Вавилов заметил его взгляд.
– Федор Михайлович, господин Желтовский рассказал мне сейчас потрясающий случай. Сегодня в шестом часу утра он стал свидетелем чрезвычайного происшествия. Городовой полицейской стражи остановил недалеко от шахматного клуба фургон бакалейщика и приказал предъявить документы кучеру и приказчику. Те бросились бежать. Словом, кучер был убит наповал, потому что не подчинился приказу городового остановиться, а приказчик успел скрыться в неизвестном направлении. А в фургоне вместо зелени оказались, представьте себе, патроны, несколько «браунингов» и книжонки крайне мерзкого содержания. Максим тоже участвовал в погоне за сбежавшим злоумышленником, но без успеха.
– Господин Ольховский после беседовал со мной и сказал, что его отделение вплотную займется розыском сбежавшего. – Желтовский продолжал держаться рукой за подбитый глаз, нос у него распух, как груша бергамот, но он вновь вел себя с прежним фасоном. И пояснения давал с легким вызовом. Дескать, как же так? Такой случай прошляпили, господа сыщики! – Бронислав Карлович предполагает, что члены неизвестной пока организации пытались перепрятать порочащие их улики в безопасном месте, но бдительность городового помогла разрушить их планы. И дело времени, чтобы выйти на эту организацию явно масонского толка. – Он посмотрел на Тартищева. – Впрочем, читайте вечерний номер «Взора». Там я описал происшествие во всех деталях. Говорят, городовому светит премия в двадцать рублей...
Эпилог
Успех оказался бурным, превысившим всякие ожидания. Сама жизнь в образе Луизы Миллер рыдала, боролась, протестовала и гибла на сцене нового Североеланского театра. С поразительным трагизмом Вероника довела до конца свою роль. Луиза умерла, отравленная Фердинандом.

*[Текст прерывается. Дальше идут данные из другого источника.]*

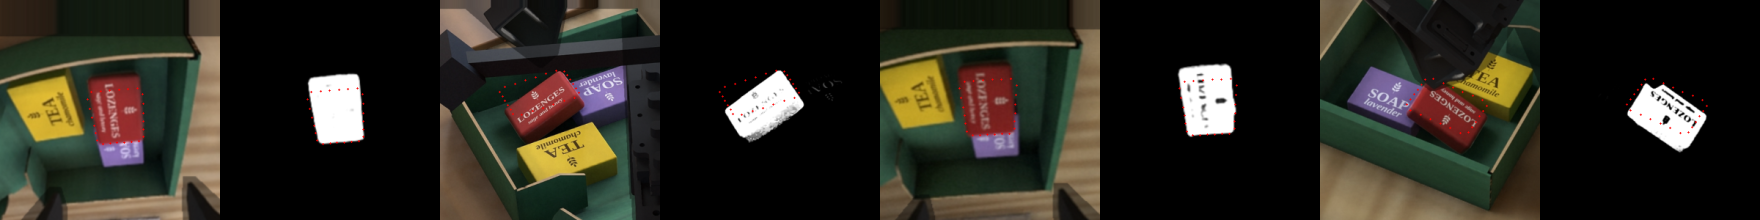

Исступленные рыдания неслись из партера и из лож. Бездыханная Луиза лежала на полу, пока шли последние сцены Фердинанда с Миллером и президентом. Но о чем думала в этот момент Вероника, никто не знал. Скорее всего, вспоминала мать, бабушку, Полину Аркадьевну и наверняка не верила, что сумела все-таки добиться того, о чем мечтала всю свою жизнь.
Наконец занавес опустился в последний раз. И Вероника вместе с Сергеем Зараевым и Шапаревым вышла навстречу овациям, которые длились несколько минут. Вся сцена была заставлена цветами и подношениями. Публика узнала из газет о нелегкой судьбе дебютантки и была по этому случаю необыкновенно к ней доброжелательна. Возможно, в этом угадывалось и потаенное желание избавиться от чувства вины, которое испытывал едва ли не каждый в этом зале. Новые подробности о смерти Муромцевой были у всех на устах и никого не оставили равнодушными.
Тем временем Великий князь поднес Веронике бриллиантовую брошь и серьги, поцеловал в щеку и, озорно улыбаясь, прошептал ей что-то на ухо. Губернатор с супругой подарили кольцо с изумрудом, Хворостьянов – дубовый ящик со столовым серебром, затем вынесли серебряный самовар от одного купца, три штуки атласа на платье – от другого, от третьего – тридцать аршин лионского бархата.
Савва Андреевич набросил на худенькие плечи мех черно-бурой лисицы, синевато-черный, с сединой. И публика отметила, как необыкновенно хороша дебютантка в этом наряде.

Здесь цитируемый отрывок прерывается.